Unraveling the cellular mechanisms of tissue regeneration based on colloidal supraball bio-adhesives

Abstract

Spherical aggregates of biocompatible mesoporous silica nanoparticles, known as supraballs (SBs), have been proposed as promising tissue adhesives, offering enhanced adhesion energy owing to their high specific surface area. Herein, we investigated the wound-healing mechanism of SBs achieved through nano-bridging at a cellular level. Lap shear tests on porcine skin exhibited improved wet adhesion as SB concentration increased. At 10 wt%, the adhesion strength reached approximately 37 kPa, surpassing that of fibrin glue (∼26 kPa). Hemocompatibility assessments showed non-hemolytic effects for both silica microparticles and SBs.

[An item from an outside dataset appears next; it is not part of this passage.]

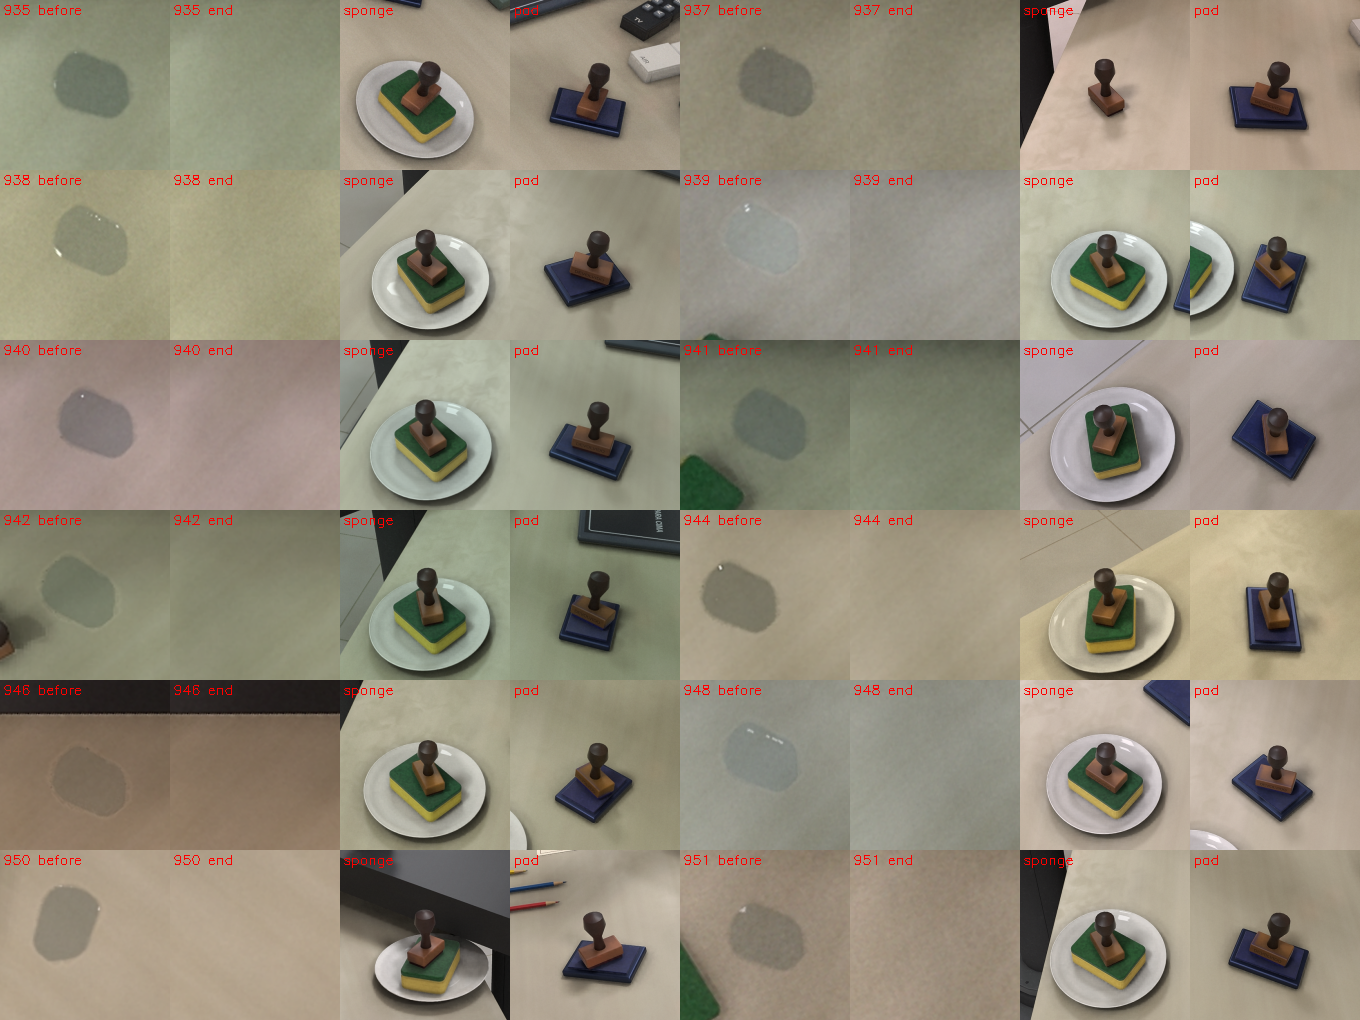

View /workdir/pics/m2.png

In addition, SBs were validated to be biocompatible, exhibiting low immunogenicity, normal cell proliferation and migration, and degradability in cell media. In vivo results demonstrated that SB-treated wounds displayed accelerated wound closure, accompanied by earlier angiogenesis and low immune response, underscoring the potential of SBs as an effective tissue binder. Further investigation of the healing mechanism was conducted by analyzing differentially expressed genes in cells representing epidermal and dermal areas, revealing notable distinctions between control and SB-treated samples. These variations are associated with cellular behavior and microvascular endothelial cell and keratinocyte proliferation. Taken together, these findings indicate that SBs have the capability to serve as efficient tissue adhesives. © 2024 Elsevier B.V.